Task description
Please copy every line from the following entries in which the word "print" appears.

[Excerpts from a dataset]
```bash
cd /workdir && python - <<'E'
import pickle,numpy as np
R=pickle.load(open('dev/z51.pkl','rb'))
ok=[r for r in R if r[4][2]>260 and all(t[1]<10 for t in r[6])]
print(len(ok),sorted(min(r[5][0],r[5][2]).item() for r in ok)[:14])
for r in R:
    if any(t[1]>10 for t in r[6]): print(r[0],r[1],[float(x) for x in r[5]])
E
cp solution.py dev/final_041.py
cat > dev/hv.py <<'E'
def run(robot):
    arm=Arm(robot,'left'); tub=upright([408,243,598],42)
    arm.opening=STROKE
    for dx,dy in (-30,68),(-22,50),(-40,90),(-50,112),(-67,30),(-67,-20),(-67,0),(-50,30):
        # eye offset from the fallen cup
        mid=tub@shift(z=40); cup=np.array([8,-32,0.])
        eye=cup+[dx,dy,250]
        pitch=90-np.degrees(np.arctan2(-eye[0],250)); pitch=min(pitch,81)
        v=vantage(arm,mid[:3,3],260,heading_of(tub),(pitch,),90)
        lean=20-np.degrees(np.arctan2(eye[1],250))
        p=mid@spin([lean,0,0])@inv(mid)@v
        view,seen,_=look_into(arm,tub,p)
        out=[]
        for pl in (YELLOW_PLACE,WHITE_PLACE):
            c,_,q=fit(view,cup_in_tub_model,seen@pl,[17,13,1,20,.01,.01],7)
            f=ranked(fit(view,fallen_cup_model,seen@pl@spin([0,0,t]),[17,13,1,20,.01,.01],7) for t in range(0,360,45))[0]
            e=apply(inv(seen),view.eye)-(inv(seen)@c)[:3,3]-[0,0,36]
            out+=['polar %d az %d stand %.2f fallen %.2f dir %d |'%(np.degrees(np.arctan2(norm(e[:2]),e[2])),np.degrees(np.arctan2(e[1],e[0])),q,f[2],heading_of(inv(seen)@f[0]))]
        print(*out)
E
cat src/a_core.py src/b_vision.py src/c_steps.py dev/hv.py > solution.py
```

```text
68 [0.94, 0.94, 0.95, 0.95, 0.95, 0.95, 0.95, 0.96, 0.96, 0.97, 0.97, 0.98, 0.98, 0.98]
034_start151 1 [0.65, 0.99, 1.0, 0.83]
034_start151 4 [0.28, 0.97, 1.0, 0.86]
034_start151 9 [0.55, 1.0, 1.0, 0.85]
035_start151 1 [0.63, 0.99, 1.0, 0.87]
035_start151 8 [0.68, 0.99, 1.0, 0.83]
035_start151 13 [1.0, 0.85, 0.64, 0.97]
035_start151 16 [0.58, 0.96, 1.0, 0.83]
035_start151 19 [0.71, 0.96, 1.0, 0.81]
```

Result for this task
print(len(ok),sorted(min(r[5][0],r[5][2]).item() for r in ok)[:14])
    if any(t[1]>10 for t in r[6]): print(r[0],r[1],[float(x) for x in r[5]])
        print(*out)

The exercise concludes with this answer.